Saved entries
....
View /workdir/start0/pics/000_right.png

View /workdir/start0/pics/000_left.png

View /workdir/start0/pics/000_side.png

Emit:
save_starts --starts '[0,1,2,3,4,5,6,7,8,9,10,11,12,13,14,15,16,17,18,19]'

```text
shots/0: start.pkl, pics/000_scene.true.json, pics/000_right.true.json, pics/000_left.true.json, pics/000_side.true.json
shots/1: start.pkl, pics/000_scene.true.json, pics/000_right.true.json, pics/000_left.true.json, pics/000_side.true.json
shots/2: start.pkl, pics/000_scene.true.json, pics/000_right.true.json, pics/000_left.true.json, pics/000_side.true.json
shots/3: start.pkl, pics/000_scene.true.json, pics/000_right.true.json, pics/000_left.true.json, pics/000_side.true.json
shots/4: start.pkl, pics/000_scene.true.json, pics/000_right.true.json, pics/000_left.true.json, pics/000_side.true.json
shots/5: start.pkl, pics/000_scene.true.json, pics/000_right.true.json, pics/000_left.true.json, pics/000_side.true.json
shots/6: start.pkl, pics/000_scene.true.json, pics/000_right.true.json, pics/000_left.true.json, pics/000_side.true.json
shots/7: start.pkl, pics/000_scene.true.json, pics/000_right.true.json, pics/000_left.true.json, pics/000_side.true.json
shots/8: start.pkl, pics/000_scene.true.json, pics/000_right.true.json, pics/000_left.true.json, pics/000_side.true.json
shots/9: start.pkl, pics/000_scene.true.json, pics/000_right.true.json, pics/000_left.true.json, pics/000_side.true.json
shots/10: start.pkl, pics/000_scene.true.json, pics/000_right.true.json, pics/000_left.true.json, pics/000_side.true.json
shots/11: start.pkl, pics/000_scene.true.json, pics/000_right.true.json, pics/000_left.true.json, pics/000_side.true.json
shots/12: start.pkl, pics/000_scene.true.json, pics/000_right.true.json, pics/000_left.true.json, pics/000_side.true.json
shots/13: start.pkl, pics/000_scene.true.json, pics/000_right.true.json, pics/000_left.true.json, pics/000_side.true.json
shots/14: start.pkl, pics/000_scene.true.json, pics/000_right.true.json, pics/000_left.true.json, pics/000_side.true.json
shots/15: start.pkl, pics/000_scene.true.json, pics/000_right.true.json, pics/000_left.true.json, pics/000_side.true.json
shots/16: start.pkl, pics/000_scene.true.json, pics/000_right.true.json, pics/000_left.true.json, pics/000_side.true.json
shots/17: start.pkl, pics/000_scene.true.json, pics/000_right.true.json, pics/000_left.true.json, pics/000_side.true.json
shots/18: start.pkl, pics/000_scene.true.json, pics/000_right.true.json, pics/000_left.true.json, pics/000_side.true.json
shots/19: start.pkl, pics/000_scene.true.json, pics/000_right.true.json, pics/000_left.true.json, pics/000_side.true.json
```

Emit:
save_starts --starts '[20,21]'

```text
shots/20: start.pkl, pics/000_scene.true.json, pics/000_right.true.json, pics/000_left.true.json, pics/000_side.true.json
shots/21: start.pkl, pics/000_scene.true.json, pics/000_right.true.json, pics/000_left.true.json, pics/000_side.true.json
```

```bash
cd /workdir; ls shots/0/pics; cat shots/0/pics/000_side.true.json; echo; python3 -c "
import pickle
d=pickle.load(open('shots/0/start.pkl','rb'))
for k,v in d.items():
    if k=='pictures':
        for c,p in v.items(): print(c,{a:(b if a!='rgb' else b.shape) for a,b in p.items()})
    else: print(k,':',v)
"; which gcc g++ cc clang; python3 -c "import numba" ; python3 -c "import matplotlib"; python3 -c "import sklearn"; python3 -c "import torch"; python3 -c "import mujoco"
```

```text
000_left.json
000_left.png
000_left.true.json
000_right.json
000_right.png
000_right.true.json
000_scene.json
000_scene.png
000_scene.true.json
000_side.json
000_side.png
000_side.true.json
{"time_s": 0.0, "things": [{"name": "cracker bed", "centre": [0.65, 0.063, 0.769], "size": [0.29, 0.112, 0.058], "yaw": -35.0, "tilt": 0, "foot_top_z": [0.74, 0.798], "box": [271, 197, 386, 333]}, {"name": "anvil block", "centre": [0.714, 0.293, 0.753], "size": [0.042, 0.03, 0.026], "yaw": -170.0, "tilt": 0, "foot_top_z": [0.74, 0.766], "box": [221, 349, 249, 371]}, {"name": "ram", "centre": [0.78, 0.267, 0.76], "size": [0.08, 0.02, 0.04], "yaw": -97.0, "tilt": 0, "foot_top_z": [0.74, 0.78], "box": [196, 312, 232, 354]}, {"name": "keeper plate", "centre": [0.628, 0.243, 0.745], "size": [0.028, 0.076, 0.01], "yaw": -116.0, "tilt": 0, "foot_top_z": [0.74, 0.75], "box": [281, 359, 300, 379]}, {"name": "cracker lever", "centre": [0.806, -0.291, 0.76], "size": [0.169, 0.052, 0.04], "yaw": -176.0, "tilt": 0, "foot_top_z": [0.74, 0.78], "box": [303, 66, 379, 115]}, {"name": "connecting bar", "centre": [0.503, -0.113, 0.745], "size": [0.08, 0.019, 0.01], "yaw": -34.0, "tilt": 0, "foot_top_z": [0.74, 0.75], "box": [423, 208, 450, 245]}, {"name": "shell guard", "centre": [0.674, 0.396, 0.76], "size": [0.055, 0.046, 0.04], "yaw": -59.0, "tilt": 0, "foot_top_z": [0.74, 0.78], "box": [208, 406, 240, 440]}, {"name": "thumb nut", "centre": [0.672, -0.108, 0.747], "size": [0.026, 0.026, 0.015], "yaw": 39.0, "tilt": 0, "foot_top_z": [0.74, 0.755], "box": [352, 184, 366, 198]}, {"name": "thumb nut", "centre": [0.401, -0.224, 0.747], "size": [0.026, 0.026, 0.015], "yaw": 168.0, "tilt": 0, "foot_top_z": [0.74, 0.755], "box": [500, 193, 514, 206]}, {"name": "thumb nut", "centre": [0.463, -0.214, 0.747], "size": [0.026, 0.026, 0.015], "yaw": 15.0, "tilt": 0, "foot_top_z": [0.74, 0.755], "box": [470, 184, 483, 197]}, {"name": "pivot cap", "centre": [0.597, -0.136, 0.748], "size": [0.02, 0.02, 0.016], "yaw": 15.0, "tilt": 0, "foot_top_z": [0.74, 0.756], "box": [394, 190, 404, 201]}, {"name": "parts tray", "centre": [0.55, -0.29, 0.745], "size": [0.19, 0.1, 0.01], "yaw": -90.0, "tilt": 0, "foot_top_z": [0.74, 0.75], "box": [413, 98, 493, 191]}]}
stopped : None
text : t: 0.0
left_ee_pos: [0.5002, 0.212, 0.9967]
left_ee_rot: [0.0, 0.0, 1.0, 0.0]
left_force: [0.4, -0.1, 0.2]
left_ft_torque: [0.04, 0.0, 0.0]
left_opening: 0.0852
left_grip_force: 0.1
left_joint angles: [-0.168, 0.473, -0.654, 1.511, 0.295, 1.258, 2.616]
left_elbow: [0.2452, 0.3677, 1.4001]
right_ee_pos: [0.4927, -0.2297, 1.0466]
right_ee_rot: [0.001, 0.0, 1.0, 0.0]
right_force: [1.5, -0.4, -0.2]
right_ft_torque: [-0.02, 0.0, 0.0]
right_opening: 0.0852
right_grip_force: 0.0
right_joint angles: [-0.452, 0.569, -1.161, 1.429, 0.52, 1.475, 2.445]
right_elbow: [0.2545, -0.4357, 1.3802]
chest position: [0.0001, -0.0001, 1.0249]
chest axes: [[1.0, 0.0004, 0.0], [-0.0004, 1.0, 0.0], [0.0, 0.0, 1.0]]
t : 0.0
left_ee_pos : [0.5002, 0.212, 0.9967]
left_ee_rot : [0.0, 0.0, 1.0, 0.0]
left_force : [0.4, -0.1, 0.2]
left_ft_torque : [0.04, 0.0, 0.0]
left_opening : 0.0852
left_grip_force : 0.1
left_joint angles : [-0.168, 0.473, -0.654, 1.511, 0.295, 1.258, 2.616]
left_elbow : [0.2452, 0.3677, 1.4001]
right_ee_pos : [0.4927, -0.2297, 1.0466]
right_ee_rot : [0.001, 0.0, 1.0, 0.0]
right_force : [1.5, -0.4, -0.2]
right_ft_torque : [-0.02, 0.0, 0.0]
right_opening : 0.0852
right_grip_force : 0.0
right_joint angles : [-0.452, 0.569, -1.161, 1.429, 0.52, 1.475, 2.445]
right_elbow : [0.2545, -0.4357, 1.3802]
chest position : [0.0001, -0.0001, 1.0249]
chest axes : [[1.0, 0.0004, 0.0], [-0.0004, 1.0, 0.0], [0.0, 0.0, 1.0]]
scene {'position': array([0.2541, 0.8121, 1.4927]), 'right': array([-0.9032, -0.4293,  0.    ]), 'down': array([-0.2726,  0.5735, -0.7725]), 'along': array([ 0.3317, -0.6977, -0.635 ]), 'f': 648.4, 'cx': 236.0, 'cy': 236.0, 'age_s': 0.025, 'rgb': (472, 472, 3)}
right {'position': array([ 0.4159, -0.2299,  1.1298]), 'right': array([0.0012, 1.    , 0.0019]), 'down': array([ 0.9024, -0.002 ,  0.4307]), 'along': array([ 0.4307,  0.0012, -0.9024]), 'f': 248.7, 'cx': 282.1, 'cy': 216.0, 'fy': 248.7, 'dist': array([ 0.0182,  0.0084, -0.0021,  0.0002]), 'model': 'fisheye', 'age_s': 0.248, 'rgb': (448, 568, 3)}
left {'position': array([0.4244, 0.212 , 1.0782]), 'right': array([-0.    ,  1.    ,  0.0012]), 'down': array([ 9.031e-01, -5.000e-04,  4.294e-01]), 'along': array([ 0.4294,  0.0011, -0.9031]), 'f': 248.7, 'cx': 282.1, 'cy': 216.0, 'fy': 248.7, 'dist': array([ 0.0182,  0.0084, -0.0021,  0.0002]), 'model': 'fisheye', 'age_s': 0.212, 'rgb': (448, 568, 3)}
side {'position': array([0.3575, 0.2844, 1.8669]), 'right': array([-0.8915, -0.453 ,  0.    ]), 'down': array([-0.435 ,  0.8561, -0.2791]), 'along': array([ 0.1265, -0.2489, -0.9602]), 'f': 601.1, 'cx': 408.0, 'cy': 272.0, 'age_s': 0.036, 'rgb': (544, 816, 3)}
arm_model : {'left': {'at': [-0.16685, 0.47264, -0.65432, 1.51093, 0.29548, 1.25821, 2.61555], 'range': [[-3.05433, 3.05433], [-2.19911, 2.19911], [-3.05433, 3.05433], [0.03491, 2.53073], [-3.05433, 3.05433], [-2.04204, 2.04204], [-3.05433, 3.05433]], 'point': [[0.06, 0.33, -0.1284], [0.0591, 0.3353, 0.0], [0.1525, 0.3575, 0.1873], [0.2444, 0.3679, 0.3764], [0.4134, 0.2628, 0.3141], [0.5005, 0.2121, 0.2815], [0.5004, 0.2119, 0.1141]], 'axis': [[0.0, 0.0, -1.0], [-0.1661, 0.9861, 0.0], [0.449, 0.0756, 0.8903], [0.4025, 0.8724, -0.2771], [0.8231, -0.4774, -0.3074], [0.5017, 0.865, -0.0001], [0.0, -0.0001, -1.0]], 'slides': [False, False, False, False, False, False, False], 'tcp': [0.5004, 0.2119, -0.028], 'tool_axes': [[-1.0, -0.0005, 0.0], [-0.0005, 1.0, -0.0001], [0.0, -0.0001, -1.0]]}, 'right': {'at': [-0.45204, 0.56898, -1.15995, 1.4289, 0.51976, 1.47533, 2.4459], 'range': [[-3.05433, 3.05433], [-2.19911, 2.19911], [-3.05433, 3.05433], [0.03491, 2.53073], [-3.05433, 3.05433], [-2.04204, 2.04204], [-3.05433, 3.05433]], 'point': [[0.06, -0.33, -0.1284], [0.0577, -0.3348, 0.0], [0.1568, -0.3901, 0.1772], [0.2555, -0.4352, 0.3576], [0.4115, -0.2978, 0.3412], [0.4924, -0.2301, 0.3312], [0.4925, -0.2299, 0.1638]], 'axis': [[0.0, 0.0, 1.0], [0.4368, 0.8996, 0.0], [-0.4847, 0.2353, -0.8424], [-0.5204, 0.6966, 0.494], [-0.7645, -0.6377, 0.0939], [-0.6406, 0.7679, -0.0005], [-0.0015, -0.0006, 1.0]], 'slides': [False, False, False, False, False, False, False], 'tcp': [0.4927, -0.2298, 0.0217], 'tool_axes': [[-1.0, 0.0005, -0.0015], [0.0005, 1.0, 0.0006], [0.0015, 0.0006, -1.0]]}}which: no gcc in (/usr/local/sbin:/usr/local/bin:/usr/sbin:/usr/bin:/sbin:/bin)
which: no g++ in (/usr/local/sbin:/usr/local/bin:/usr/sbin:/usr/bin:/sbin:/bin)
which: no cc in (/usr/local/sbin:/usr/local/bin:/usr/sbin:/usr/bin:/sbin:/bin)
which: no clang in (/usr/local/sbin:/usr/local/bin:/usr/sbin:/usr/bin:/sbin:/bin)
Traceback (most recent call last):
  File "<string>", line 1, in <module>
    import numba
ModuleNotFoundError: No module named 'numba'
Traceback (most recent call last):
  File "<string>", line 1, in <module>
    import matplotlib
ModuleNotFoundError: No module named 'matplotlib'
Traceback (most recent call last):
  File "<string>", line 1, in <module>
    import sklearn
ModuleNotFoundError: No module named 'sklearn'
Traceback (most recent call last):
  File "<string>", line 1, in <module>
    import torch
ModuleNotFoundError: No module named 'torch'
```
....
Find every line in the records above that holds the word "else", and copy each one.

        for c,p in v.items(): print(c,{a:(b if a!='rgb' else b.shape) for a,b in p.items()})
    else: print(k,':',v)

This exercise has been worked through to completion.